Free charge carrier statistics in drift–diffusion models

3. Free charge carrier statistics

Free charge carrier statistics define the relationship between quasi-Fermi levels and carrier densities. For a given electrostatic potential and quasi-Fermi level, they determine the local electron and hole concentrations \(n\) and \(p\). In OghmaNano, this relation may be described using either the classical Maxwell–Boltzmann (MB) approximation or the full Fermi–Dirac (FD) formalism, depending on the degree of degeneracy and the form of the density of states (DOS).

The MB approximation is valid when the quasi-Fermi levels lie several \(kT\) away from the band edges, such that occupation probabilities are small and Pauli exclusion effects can be neglected. Under this assumption, the carrier densities are exponentially related to the quasi-Fermi levels:

\[n_{l}=N_c \exp\!\left(\frac{F_n-E_{c}}{kT}\right)\]

\[p_{l}=N_v \exp\!\left(\frac{E_{v}-F_p}{kT}\right)\]

where \(N_c\) and \(N_v\) are the effective densities of states in the conduction and valence bands, \(F_n\) and \(F_p\) are the electron and hole quasi-Fermi levels, and \(E_c\), \(E_v\) define the local band edges. This formulation implicitly assumes a parabolic band structure and a thermalized carrier population.

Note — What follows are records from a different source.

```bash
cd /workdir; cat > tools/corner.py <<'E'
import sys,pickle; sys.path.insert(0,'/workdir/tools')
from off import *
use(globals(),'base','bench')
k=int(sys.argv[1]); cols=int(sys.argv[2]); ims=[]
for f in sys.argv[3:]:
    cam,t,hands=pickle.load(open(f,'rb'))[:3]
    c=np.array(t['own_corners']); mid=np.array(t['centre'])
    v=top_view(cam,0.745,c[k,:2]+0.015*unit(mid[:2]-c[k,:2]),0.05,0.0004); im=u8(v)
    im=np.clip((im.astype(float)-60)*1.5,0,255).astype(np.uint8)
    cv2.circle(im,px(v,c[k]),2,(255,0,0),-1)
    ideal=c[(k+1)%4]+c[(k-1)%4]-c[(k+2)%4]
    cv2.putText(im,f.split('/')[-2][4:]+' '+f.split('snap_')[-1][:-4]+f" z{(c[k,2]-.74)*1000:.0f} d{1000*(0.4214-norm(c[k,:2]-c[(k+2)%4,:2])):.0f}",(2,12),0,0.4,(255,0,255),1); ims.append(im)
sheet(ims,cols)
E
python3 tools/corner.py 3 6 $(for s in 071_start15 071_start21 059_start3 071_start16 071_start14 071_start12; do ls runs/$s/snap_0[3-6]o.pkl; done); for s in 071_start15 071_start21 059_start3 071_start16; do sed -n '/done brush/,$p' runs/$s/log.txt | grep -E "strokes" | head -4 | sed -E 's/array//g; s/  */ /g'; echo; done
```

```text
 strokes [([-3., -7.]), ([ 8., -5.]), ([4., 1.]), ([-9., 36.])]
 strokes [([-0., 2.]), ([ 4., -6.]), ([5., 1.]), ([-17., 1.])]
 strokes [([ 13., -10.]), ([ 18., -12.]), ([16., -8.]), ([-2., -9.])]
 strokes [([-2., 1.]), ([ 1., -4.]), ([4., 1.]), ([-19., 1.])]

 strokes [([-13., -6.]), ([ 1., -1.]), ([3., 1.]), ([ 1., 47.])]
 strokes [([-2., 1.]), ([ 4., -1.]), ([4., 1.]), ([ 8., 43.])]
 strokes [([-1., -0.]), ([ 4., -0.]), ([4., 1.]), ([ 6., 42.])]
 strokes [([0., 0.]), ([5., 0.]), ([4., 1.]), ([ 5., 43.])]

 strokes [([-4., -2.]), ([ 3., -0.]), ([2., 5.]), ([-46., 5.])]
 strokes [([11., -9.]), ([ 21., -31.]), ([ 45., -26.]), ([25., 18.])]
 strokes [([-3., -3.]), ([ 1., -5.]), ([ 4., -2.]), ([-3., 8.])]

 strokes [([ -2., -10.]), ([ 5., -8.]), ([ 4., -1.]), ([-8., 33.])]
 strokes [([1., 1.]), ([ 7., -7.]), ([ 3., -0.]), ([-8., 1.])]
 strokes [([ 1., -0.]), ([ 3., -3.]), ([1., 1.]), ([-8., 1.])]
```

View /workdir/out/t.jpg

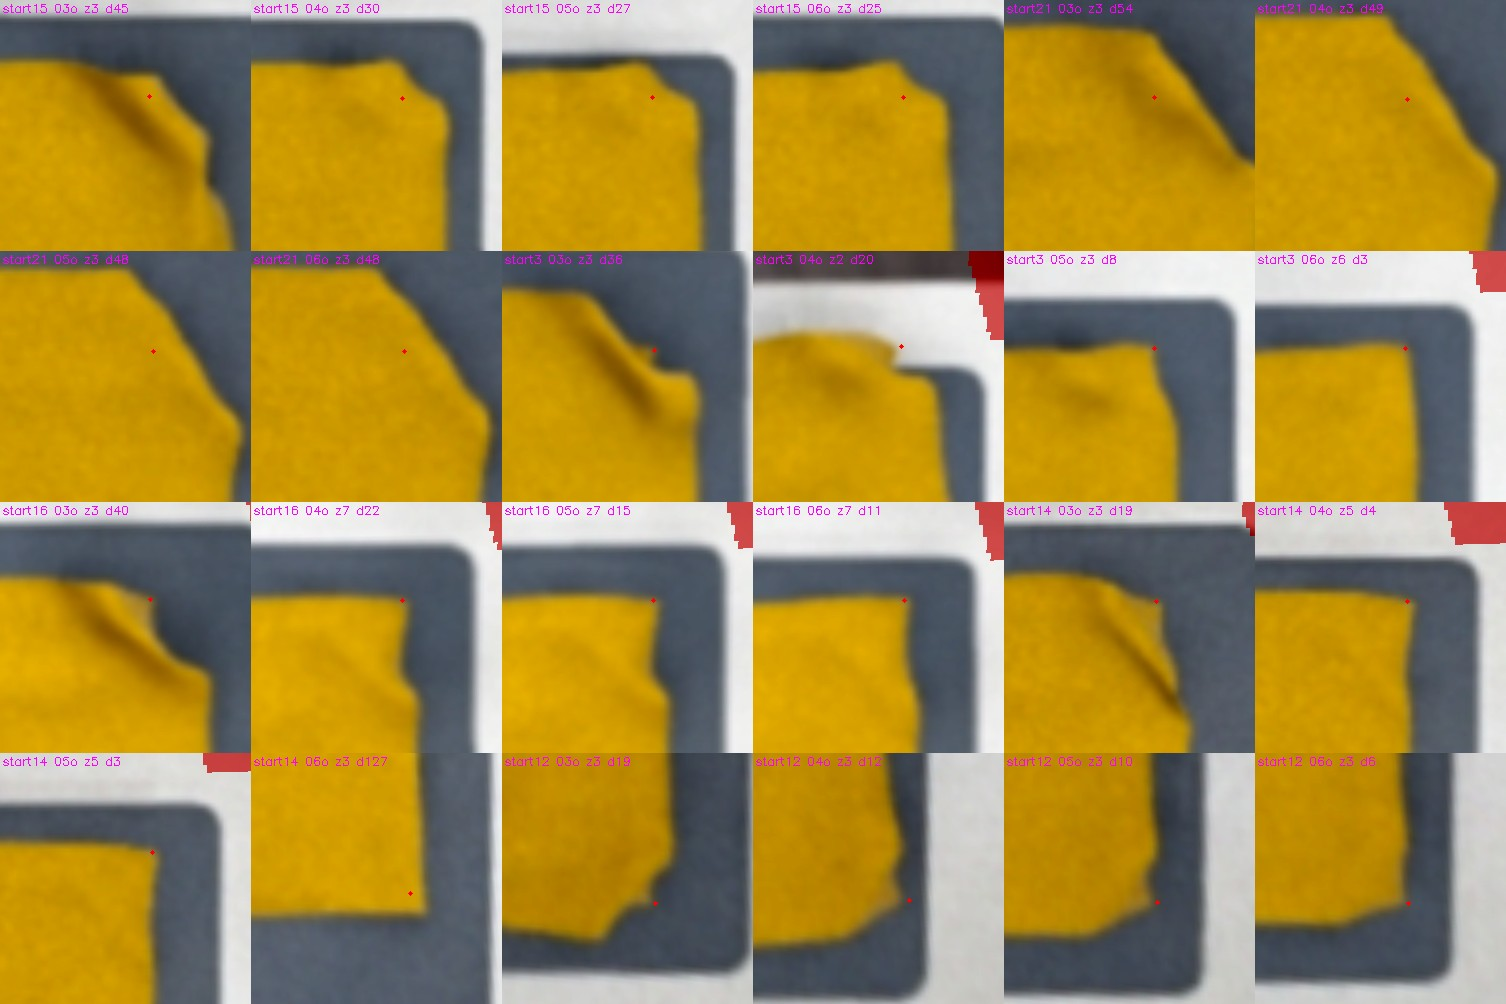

When carrier densities become sufficiently high that the quasi-Fermi level approaches or enters the band, or when the DoS deviates from a simple parabolic form, the MB approximation breaks down and the full FD formalism must be used. In this case, carrier densities are obtained by integrating the DOS weighted by the Fermi–Dirac occupation function:

\[n_{\mathrm{free}}(E_{f},T)=\int_{E_{\min}}^{\infty} \rho(E)\, f(E,E_{f},T)\, dE\]

\[p_{\mathrm{free}}(E_{f},T)=\int_{E_{\min}}^{\infty} \rho(E)\, \bigl[1-f(E,E_{f},T)\bigr]\, dE\]

where the Fermi–Dirac distribution is given by

\[f(E,E_f,T)=\frac{1}{1+\exp\!\bigl((E-E_f)/kT\bigr)}\]

and \(\rho(E)\) is the density of states. For a three-dimensional parabolic band, the DOS takes the form

\[\rho(E)_{3D}=\frac{\sqrt{E}}{4\pi^2}\left(\frac{2m^{*}}{\hbar^2}\right)^{3/2}\]

where \(m^*\) is the carrier effective mass and \(\hbar\) is the reduced Planck constant. In practical device simulations, \(\rho(E)\) may instead be specified explicitly to capture exponential tails, Gaussian disorder, or other non-parabolic features characteristic of amorphous or organic systems.

The statistical description also determines the average carrier energy, which enters scattering and recombination models. This quantity is obtained as

\[\label{eq:energy} \bar{W}(E_{f},T)= \frac{\int_{E_{\min}}^{\infty} E\,\rho(E)\,f(E,E_{f},T)\, dE} {\int_{E_{\min}}^{\infty} \rho(E)\,f(E,E_{f},T)\, dE} \]

In the non-degenerate MB limit with a parabolic DoS, this expression reduces to \(\bar{W}=\tfrac{3}{2}kT\), reflecting equipartition of energy. However, in systems with energetic disorder or strong degeneracy, the carrier distribution is distorted, and the mean energy deviates from this classical value, directly impacting recombination kinetics and transport coefficients.